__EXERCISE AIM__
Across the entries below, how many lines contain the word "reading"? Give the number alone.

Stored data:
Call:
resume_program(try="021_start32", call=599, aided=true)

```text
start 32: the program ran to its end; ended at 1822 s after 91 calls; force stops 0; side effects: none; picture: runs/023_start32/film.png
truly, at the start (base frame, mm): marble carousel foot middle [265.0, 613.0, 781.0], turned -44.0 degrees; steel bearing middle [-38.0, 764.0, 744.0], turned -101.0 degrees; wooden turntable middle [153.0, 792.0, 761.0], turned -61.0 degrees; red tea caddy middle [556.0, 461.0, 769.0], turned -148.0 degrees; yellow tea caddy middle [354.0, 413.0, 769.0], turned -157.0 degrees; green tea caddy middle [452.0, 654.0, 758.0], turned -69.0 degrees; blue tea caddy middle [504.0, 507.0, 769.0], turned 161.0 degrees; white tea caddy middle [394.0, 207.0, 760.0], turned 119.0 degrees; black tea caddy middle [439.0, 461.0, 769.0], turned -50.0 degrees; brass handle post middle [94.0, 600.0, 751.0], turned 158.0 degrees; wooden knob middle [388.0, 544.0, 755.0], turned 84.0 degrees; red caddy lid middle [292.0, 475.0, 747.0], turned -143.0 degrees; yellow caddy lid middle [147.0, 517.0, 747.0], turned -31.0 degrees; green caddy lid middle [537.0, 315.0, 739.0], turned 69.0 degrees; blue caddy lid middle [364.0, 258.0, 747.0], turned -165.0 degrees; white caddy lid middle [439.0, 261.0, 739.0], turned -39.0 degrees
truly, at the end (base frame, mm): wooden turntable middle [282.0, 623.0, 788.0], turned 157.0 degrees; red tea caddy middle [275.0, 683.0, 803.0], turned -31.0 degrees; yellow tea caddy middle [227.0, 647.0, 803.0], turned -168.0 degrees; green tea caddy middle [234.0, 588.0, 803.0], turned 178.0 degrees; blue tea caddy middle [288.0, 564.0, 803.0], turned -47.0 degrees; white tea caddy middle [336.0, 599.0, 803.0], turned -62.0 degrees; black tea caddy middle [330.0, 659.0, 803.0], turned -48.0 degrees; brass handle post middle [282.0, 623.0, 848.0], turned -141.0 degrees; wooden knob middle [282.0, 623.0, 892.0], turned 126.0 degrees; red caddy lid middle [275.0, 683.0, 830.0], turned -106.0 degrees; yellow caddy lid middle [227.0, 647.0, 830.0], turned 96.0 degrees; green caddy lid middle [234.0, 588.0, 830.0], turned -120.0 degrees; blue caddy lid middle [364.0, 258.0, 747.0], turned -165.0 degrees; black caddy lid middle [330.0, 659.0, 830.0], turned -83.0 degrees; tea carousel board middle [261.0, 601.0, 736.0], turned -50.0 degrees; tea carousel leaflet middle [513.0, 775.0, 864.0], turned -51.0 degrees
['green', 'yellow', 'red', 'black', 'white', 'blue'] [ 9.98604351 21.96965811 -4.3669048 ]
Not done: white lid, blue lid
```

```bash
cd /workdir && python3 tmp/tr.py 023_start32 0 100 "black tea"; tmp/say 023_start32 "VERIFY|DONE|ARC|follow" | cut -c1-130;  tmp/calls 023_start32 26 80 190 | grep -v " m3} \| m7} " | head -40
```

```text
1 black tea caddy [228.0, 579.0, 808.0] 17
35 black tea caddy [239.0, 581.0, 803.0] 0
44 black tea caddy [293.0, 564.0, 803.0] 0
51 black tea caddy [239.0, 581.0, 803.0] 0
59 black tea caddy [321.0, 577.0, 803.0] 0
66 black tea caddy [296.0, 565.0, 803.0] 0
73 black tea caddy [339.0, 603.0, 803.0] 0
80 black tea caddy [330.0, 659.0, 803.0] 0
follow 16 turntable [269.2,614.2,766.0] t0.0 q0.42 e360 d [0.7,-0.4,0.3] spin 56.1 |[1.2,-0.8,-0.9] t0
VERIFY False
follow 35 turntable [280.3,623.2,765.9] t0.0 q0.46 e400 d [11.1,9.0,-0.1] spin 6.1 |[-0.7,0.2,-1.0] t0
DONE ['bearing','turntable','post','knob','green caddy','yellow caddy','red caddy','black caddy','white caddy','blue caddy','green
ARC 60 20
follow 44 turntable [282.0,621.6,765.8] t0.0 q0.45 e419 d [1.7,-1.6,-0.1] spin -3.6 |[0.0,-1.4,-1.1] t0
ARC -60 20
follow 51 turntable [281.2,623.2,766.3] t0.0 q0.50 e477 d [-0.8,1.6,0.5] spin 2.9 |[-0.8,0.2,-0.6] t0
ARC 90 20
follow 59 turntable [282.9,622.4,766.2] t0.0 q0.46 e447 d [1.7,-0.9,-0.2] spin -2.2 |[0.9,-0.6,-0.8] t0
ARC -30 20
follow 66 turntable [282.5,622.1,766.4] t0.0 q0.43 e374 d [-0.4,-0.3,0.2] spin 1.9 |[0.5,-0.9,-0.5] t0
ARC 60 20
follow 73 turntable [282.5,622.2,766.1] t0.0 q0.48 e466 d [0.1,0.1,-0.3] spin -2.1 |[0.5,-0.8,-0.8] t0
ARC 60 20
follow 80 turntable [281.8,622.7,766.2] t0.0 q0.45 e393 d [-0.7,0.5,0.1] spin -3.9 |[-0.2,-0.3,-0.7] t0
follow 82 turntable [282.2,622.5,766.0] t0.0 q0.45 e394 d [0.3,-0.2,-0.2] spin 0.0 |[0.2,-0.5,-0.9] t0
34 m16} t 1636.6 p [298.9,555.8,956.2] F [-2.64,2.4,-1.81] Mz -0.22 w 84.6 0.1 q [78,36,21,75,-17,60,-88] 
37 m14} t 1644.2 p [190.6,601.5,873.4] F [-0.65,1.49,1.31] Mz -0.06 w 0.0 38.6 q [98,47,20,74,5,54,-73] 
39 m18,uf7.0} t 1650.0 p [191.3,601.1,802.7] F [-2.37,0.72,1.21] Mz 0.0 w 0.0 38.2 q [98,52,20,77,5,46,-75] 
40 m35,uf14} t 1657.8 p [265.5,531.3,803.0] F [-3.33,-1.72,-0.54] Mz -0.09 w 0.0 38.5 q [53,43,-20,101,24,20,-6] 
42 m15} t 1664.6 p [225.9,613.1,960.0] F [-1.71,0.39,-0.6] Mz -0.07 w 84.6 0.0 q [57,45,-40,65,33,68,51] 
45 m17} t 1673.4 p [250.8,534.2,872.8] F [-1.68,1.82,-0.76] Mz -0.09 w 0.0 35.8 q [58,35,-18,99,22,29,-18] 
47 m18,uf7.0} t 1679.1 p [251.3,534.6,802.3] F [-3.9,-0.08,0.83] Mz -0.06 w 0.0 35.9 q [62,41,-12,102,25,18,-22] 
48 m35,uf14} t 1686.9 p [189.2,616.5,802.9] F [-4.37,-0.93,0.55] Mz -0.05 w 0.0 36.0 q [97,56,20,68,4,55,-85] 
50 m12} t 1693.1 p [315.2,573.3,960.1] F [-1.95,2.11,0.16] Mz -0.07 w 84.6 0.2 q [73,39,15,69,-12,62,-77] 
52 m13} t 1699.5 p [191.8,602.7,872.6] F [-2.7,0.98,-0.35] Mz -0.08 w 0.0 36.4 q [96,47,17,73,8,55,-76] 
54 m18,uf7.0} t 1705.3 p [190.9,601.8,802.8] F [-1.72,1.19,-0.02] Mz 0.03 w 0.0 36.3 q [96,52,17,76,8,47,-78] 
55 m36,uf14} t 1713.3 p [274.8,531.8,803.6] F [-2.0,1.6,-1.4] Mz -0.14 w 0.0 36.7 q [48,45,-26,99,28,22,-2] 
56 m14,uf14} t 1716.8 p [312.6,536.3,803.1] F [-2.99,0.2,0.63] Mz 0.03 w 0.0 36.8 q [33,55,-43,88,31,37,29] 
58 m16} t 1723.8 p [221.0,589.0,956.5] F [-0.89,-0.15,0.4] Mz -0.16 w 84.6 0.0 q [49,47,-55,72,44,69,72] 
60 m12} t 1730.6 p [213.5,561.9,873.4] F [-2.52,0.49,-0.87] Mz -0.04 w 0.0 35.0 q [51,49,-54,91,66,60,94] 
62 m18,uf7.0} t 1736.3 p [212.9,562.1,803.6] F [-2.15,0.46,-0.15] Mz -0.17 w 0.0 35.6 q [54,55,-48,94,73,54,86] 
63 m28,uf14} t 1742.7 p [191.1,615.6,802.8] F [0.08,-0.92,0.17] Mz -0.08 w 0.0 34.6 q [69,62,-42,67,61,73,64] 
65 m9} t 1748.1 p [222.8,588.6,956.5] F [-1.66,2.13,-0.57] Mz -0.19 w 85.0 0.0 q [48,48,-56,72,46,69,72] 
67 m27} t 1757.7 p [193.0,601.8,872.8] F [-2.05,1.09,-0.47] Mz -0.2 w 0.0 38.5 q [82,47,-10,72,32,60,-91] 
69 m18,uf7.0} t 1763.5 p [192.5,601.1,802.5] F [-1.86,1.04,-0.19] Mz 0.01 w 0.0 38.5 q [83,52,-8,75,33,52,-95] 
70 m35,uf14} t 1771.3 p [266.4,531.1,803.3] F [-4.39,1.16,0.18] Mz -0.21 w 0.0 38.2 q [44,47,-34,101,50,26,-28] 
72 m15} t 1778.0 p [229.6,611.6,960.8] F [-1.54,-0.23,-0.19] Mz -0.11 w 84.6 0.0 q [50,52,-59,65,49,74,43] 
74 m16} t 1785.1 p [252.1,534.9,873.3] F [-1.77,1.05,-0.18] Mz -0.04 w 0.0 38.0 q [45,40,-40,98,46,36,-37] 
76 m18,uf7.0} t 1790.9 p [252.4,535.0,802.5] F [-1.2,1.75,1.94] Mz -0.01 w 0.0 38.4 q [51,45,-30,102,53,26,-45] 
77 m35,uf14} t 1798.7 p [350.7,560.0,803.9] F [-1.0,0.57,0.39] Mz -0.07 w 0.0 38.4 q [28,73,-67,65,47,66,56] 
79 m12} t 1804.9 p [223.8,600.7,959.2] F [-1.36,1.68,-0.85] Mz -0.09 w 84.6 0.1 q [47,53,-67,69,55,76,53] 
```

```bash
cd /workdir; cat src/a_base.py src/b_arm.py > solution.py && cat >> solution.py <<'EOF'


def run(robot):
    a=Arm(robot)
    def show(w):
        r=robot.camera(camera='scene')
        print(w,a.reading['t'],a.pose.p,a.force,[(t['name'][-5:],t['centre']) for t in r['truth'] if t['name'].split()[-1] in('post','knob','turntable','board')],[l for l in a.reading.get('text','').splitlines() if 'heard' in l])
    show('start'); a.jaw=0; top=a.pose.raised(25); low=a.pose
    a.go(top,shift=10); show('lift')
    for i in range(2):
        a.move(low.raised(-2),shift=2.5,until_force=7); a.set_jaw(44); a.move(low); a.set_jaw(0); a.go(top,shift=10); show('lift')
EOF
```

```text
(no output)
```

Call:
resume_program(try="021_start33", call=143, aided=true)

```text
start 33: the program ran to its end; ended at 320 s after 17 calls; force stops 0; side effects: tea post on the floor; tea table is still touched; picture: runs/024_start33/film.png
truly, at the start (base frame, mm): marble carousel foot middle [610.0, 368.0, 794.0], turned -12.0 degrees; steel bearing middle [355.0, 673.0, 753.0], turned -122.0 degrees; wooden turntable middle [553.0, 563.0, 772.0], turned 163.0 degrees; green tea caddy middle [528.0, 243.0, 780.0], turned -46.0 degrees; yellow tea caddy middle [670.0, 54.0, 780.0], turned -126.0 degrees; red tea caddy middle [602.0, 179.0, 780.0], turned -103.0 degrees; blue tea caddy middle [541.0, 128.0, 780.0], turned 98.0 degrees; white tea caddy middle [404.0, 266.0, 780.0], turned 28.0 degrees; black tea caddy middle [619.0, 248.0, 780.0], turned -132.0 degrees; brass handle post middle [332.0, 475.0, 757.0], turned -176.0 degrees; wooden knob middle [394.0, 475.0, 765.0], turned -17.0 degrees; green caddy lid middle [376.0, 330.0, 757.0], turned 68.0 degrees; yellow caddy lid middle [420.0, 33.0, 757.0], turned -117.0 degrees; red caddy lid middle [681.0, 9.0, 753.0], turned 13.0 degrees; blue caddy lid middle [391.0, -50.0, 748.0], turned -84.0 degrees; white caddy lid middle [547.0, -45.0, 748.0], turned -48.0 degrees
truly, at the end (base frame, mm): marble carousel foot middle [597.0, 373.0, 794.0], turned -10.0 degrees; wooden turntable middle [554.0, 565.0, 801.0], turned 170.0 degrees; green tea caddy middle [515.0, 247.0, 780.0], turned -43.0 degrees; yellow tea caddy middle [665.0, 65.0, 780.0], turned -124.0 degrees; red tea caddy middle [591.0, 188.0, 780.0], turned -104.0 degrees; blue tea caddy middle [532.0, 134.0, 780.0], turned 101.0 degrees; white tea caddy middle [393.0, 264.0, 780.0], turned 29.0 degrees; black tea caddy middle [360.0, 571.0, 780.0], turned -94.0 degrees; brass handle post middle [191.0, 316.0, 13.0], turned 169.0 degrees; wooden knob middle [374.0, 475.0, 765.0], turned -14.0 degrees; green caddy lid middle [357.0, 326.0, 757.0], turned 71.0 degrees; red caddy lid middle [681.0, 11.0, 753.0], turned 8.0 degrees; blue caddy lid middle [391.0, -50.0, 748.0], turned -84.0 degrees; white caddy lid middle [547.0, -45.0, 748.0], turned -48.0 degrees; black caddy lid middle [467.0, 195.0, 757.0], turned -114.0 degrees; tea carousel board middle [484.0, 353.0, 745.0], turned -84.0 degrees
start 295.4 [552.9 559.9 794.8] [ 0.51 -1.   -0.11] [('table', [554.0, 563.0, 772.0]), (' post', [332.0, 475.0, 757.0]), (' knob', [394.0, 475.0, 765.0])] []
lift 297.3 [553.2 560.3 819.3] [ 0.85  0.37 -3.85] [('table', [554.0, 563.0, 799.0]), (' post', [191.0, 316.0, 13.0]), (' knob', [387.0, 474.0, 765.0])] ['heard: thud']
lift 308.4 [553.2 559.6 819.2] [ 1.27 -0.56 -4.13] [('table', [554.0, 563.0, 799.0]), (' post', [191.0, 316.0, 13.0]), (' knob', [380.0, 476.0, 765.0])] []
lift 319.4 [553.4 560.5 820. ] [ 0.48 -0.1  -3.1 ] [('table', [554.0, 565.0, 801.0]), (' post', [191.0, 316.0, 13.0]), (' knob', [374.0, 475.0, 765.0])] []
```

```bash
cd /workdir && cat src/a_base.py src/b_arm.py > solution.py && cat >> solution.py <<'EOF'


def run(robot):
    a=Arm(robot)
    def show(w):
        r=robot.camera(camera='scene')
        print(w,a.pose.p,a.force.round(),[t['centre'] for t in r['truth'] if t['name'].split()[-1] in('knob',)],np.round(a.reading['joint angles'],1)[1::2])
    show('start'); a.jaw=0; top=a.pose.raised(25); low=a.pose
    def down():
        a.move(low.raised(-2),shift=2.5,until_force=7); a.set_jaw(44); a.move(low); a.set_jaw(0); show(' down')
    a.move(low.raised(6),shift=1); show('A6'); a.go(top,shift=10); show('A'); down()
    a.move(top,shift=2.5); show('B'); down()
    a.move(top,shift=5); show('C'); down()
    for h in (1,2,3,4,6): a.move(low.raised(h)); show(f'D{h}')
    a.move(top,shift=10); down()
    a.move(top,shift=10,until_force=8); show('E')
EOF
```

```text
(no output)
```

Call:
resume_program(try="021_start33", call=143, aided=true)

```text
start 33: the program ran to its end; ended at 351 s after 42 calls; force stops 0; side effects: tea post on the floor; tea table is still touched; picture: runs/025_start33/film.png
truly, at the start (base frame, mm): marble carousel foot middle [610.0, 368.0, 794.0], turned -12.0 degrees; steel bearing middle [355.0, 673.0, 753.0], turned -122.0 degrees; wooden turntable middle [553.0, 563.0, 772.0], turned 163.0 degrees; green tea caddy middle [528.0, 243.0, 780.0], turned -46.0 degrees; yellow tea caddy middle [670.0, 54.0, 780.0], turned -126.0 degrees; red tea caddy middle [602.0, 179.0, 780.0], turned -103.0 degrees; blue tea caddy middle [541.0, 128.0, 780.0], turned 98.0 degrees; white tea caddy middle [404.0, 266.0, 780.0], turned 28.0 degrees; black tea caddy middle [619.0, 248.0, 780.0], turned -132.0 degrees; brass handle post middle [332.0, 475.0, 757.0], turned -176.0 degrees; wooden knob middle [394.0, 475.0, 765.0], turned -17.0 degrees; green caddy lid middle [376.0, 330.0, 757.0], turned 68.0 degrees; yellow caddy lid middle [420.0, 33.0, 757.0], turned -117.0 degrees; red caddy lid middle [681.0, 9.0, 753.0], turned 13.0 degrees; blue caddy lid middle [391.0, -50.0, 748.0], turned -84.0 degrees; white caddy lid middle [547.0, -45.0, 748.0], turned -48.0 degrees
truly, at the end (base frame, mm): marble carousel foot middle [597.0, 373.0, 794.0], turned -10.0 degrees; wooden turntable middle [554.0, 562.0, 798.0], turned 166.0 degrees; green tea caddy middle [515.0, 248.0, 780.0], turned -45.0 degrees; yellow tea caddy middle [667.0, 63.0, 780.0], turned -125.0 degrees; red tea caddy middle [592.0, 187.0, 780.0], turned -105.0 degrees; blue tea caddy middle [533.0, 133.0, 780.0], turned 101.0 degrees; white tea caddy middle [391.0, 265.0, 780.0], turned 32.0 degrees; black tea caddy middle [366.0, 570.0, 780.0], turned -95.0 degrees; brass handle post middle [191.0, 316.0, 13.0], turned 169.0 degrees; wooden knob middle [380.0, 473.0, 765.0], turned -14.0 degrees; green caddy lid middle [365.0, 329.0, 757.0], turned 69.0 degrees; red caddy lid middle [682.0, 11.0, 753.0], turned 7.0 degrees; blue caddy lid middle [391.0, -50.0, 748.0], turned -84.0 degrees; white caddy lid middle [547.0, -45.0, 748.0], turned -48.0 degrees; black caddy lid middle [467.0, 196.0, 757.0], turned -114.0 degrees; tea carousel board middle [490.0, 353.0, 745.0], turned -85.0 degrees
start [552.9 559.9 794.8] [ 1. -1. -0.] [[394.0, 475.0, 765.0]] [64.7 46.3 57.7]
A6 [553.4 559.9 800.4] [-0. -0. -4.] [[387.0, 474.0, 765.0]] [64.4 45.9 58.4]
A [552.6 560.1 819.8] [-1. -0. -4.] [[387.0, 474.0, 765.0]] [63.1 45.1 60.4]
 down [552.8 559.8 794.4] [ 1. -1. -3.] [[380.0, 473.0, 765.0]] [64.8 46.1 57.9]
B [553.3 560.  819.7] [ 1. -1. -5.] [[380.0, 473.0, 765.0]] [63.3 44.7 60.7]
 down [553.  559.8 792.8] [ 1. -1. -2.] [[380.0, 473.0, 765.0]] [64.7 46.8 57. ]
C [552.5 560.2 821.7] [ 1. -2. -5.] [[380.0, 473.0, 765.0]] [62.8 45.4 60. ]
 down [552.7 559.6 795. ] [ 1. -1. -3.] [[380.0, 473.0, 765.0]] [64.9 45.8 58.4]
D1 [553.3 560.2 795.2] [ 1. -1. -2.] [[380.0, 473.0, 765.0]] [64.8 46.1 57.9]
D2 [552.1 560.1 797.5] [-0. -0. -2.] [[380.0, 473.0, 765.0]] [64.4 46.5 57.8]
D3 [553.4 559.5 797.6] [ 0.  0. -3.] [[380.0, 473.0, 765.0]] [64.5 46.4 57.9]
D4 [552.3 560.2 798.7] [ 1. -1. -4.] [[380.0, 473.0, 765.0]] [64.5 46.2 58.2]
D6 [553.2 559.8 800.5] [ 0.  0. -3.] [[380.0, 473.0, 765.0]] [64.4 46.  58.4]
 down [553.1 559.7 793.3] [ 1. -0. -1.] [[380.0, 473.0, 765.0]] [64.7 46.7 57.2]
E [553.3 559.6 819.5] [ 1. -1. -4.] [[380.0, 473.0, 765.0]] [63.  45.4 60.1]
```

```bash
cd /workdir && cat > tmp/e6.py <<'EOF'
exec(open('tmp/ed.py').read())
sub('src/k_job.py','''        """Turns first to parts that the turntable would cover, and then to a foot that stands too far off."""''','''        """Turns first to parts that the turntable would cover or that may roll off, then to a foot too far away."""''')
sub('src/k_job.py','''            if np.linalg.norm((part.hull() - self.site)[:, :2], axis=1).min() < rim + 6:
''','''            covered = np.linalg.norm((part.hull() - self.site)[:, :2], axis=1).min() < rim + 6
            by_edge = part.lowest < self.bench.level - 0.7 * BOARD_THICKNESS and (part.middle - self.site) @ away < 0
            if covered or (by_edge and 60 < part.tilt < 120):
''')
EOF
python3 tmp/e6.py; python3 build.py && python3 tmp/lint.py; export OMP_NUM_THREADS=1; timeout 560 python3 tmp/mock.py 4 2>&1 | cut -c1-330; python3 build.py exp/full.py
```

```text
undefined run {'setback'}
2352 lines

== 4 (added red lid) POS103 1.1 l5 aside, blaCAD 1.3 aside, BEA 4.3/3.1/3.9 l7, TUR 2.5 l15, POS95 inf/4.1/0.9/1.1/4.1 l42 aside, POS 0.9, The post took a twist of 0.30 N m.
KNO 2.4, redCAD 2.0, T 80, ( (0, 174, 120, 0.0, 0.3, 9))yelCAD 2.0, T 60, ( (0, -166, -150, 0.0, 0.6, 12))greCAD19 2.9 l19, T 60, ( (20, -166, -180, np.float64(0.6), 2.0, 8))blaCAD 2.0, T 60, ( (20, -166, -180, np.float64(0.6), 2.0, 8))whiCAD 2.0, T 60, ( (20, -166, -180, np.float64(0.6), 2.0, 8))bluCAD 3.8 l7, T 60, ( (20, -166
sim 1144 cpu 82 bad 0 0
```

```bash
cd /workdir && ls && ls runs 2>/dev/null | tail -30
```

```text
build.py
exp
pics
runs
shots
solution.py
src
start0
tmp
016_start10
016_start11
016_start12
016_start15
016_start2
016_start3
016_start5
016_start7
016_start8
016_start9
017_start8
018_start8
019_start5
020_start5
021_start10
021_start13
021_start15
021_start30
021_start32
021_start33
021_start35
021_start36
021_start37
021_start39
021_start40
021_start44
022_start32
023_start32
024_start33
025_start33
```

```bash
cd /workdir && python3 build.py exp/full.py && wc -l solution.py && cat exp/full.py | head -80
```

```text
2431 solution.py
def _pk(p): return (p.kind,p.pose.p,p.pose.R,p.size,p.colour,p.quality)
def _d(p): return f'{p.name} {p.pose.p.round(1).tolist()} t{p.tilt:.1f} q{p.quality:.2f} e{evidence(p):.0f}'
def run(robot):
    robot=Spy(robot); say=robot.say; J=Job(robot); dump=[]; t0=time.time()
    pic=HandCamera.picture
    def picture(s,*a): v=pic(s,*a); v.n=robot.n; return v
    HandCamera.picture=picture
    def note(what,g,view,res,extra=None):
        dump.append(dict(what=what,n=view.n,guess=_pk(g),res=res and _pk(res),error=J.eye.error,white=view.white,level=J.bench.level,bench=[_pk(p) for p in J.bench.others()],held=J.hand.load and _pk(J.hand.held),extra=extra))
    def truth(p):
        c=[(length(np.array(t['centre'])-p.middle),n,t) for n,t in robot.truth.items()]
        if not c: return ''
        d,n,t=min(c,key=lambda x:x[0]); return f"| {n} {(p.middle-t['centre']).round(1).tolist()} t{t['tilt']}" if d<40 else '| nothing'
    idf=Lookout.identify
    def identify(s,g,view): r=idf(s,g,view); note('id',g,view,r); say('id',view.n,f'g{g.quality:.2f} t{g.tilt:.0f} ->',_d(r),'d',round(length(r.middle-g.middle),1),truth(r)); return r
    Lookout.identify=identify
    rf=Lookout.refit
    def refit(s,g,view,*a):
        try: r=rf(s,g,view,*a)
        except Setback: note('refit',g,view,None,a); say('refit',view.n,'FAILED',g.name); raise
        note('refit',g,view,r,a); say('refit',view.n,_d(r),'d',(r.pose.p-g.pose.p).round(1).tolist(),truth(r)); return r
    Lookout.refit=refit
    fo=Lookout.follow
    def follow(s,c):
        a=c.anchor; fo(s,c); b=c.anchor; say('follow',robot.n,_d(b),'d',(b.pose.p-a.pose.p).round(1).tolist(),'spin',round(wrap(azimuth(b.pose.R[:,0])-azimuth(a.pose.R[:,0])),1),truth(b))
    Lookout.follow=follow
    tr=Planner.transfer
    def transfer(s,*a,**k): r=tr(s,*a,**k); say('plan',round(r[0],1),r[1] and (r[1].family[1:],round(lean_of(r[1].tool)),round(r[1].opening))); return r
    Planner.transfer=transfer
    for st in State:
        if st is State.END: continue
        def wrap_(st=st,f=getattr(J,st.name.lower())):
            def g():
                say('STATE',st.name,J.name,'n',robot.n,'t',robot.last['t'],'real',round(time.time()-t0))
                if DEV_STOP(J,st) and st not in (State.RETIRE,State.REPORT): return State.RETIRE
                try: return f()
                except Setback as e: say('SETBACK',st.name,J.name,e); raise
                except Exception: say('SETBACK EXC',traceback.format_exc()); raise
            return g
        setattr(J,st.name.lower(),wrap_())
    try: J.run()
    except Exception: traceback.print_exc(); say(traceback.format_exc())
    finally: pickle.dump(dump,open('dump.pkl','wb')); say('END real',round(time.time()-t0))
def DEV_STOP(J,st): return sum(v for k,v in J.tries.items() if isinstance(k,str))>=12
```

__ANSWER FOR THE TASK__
2